Traditional
public struct Traditional
The Traditional roman numeral type uses figured-bass notation and both upper and lower case characters. Examples:
- iv6: first-inversion minor triad built on the fourth scale-degree
- IM43: second-inversion major-seventh chord built on the tonic.
- Ger6: German augmented-sixth chord.
- VI6: first-inversion major triad built on the flatted-sixth scale-degree.
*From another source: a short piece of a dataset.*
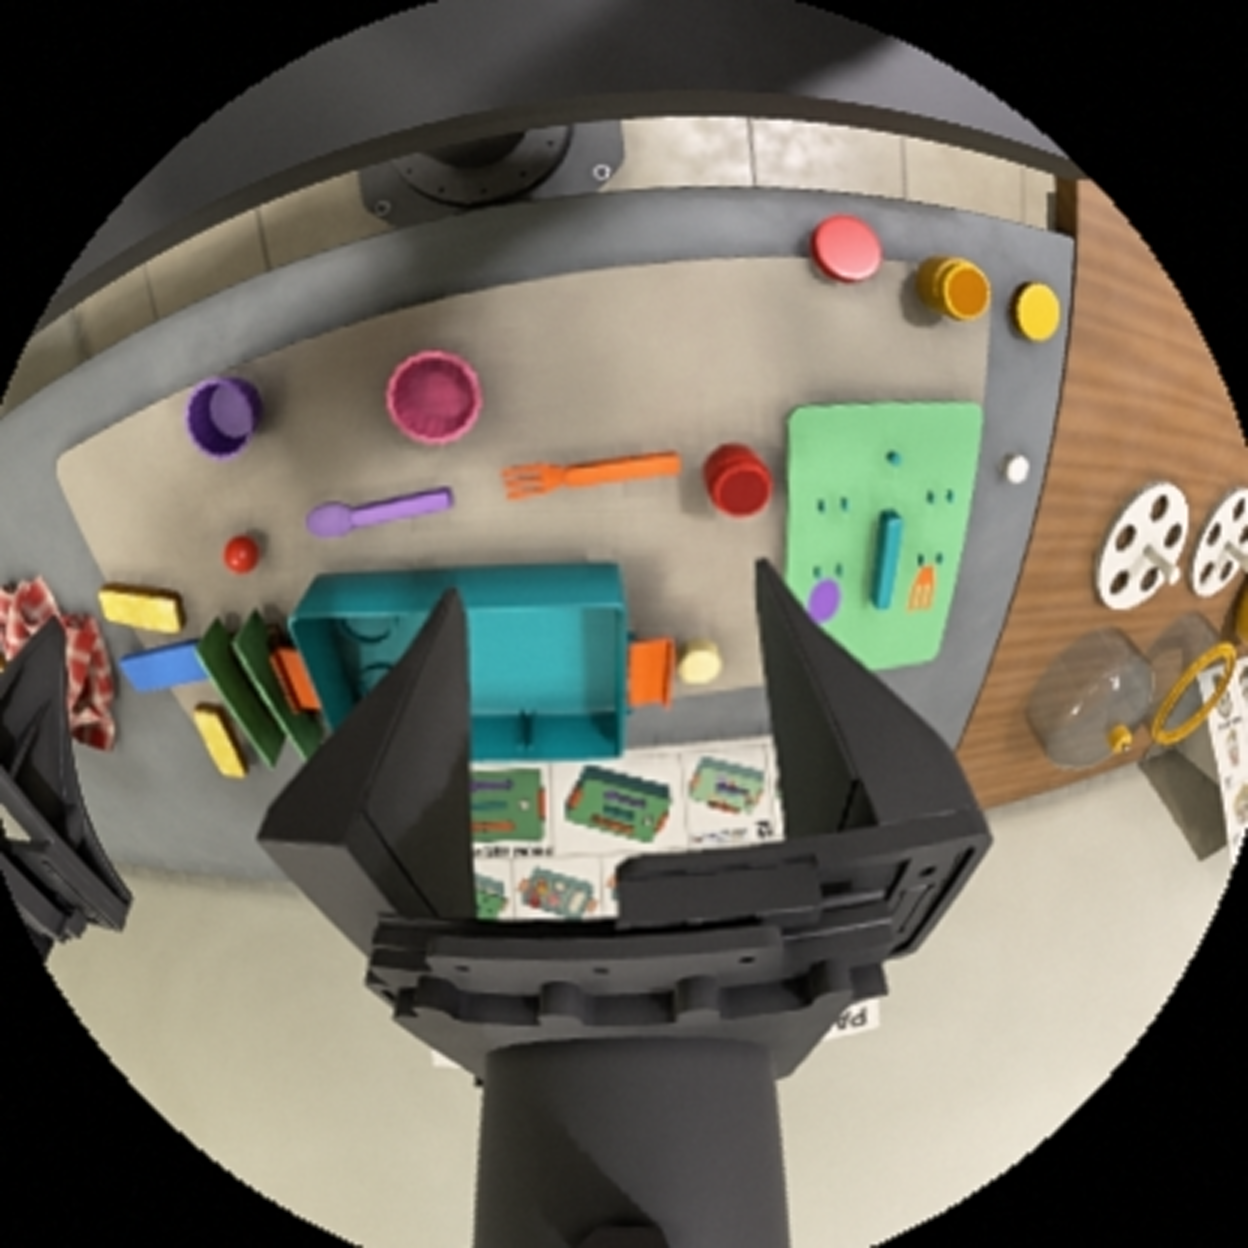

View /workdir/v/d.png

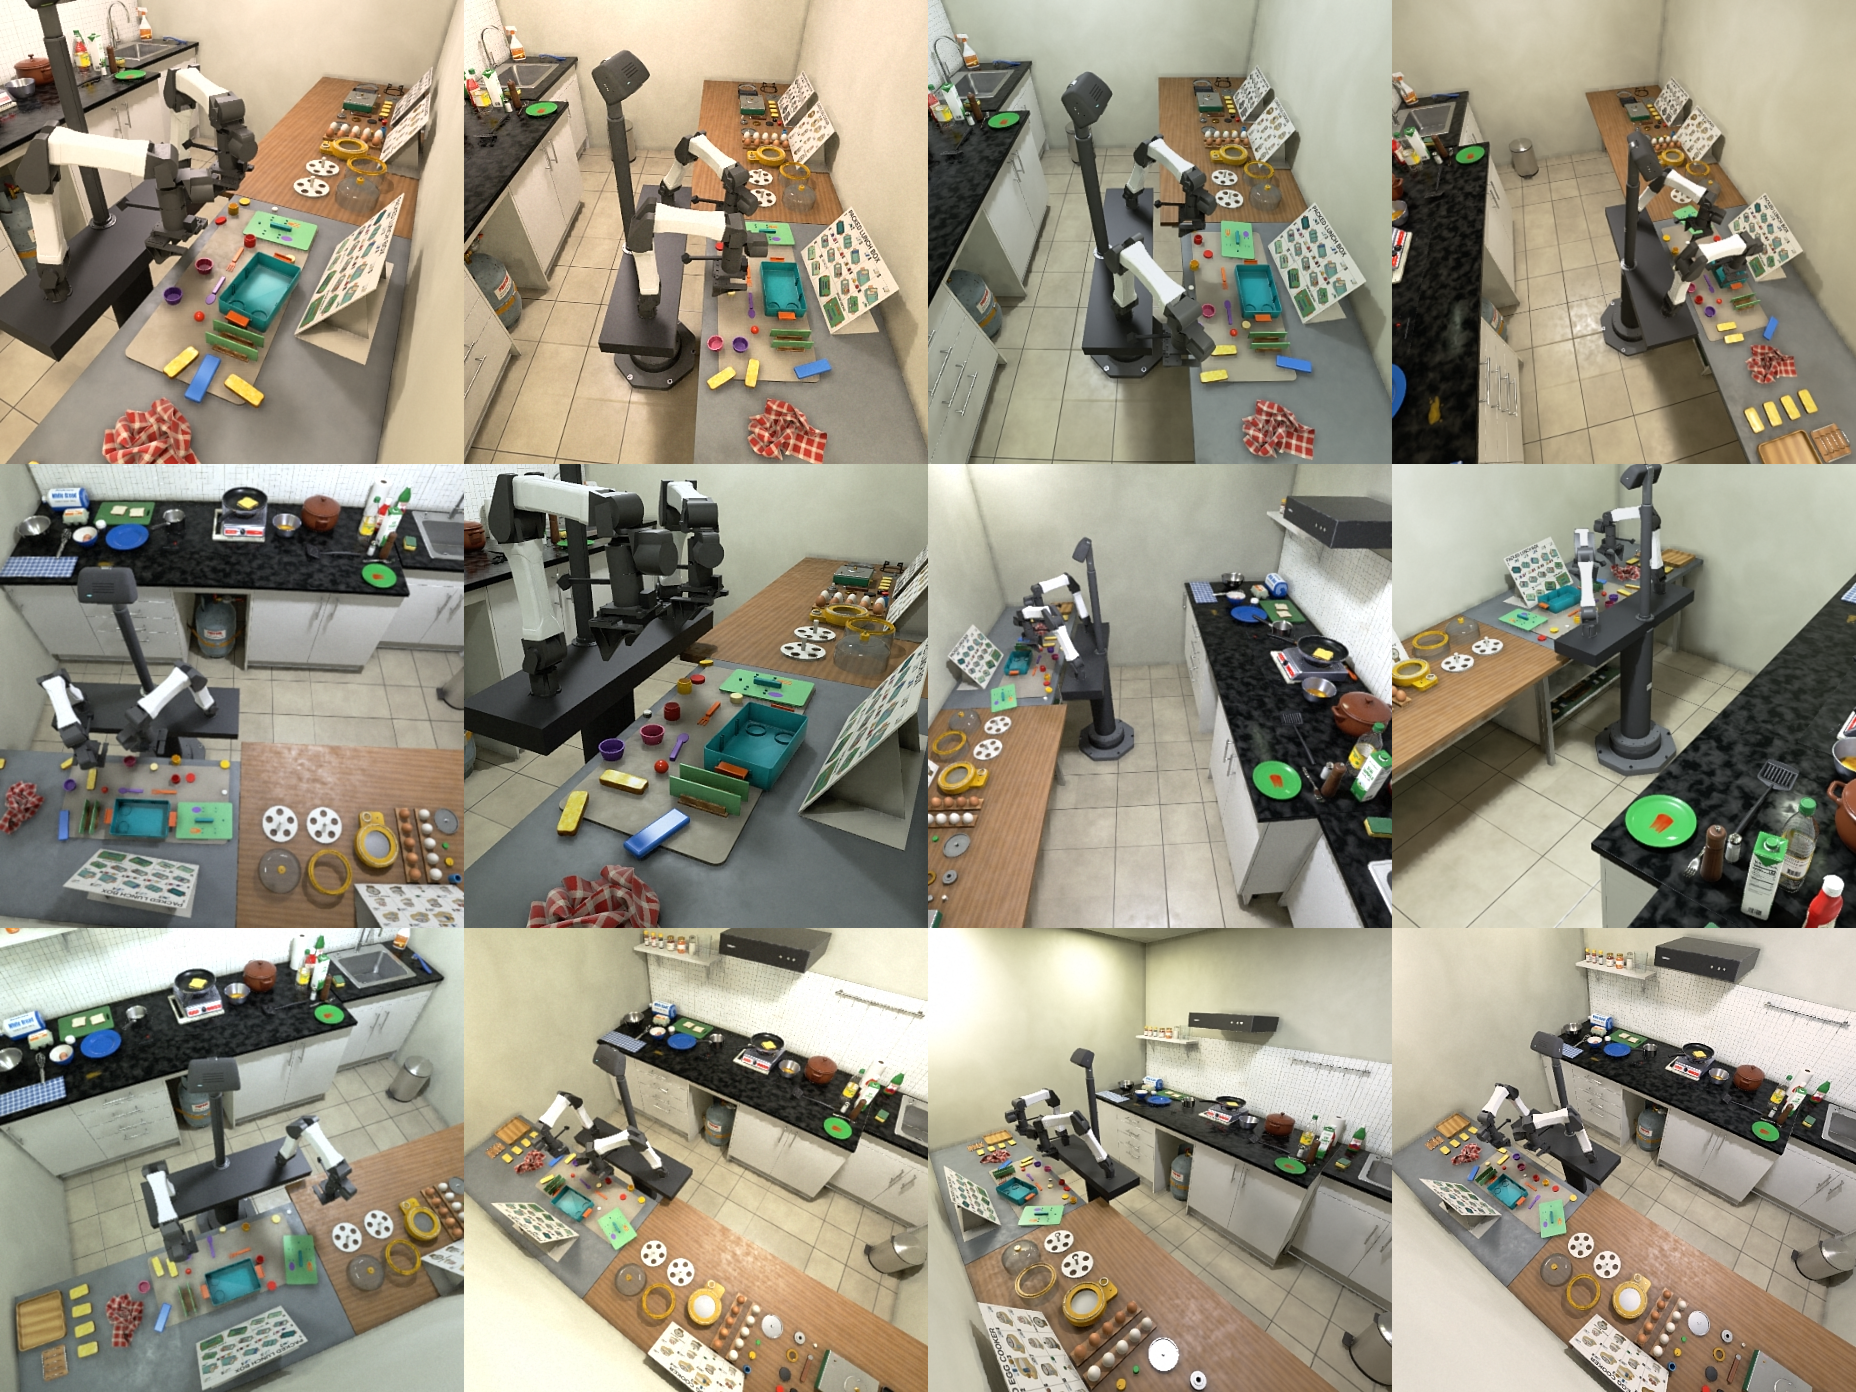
Note that the convention of using the upper case ‘M’ character to imply a major-seventh chord is applied here. I7, for example, implies a dominant-seventh chord built on the tonic. Initialized with a string, e.g. RomanNumeral.Traditional(iv6
).
-
All available roman numeral strings as an array of strings.
Declaration
Swift
public static var options: [String]
-
Offsets-from-tonic for the current instance (values can be > 12).
Declaration
Swift
public var offsets = [Int]()
-
Offsets-from-tonic as a pitch-class set (may negate inversion).
Declaration
Swift
public var pcset: PCSet
-
Initialize from a string containing a roman numeral symbol. E.g. RomanNumeral.Traditional(
viiº7
)Declaration
Swift
public init?(_ symbol: String)
-
Map a roman numeral’s offsets to a particular key and octave, in the style of MIDI note numbers.
Declaration
Swift
public func toMIDI(in key: Key, bassOctave: UInt8) -> [UInt8]
-
Map a roman numeral’s offsets to a particular key.
Declaration
Swift
public func offsets(in key: Key) -> [Int]
-
Map a secondary function. E.g. RomanNumeral.Traditional(
iv
).of(RomanNumeral.Traditional(III
), in: .C).Declaration
Swift
public func of(_ secondaryRef: Traditional, in key: Key) -> [Int]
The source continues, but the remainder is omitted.